Yeah, that’s the thing. It’s not just the the instrument in your hands, and it’s not us, the people who are performing with you. It is also the space your’e in at a gig, the way that you amplify the music and to what degree you amplify it and how you get that all set up, that also influences the outcome as well. So these are all things that I find stimulating and interesting.
Do you find that burdensome with different rooms? Or is that a good challenge for you?
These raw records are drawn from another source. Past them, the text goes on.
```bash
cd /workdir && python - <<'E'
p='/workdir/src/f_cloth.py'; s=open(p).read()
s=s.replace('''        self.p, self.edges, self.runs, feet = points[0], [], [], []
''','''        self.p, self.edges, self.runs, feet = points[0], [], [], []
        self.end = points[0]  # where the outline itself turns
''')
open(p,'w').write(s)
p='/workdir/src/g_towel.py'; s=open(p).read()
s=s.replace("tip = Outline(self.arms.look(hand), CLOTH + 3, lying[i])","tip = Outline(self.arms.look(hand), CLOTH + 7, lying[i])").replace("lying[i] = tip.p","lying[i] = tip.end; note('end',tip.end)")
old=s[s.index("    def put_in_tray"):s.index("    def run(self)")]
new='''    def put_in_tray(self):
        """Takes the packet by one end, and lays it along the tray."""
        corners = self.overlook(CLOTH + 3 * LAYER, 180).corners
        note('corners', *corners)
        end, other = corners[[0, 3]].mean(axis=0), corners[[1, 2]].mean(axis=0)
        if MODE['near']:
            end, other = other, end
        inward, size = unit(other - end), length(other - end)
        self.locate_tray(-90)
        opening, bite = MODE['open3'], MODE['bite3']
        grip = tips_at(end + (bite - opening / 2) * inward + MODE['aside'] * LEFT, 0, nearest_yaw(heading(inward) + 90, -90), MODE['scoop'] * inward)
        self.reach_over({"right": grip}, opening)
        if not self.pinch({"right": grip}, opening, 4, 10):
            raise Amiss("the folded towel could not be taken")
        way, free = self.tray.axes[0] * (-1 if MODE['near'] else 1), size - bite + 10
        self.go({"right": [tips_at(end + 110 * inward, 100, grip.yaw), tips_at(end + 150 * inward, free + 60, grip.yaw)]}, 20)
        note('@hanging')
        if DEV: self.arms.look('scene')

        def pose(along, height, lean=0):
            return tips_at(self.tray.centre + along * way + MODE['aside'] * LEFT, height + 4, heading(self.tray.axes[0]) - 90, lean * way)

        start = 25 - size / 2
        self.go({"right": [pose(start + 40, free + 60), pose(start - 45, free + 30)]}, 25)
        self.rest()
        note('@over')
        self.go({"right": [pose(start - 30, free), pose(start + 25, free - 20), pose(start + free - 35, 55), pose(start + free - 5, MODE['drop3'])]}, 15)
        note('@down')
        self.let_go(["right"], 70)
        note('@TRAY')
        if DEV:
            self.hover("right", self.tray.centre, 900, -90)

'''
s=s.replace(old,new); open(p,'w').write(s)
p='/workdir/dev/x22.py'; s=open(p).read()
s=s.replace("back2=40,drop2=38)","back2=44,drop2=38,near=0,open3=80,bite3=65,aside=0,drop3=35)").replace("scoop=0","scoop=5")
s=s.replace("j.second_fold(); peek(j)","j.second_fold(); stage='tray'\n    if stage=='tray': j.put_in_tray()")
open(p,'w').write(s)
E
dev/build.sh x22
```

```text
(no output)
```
Well, the challenge for me in gigs has been getting a setup for myself where it’s pretty dependable and adaptable night after night. I try to take responsibility for what I’m sending to the sound engineer, so what’s actually arriving at the console doesn’t need fixing. It’s adaptable, you know, in certain places you can get away with doing it more exactly like an idealised way of running sound. But if you’re in a room where there’s problems, then I can kind of just adjust things so that it will get enough of what I’m after, out of that space without the rooms problem taking over. You often play in rooms where they’re not set up for sound, where the sound of the gig is kind of an afterthought. Sometimes things maybe not ideal but they can be interesting too. The sound of certain rooms like the Thornbury Theater can be interesting. That’s a room, that’s not really set up for a rock and roll band. Certain things are coming back to you from that big high ceiling and reflective surfaces, but you have to find a way to contend with it. You might even change the way you perform certain material, or you might even change the type of material you play based on what that room gives you and what’s actually going to assist you from that space.There’s no point in trying to struggle and fight against physics the whole night.
You’re on the record for saying that your songs aren’t all necessarily autobiographical in nature, and how there’s a truism that songwriters should ‘write what they know’. How important is storytelling, factual or fictional, in your songwriting?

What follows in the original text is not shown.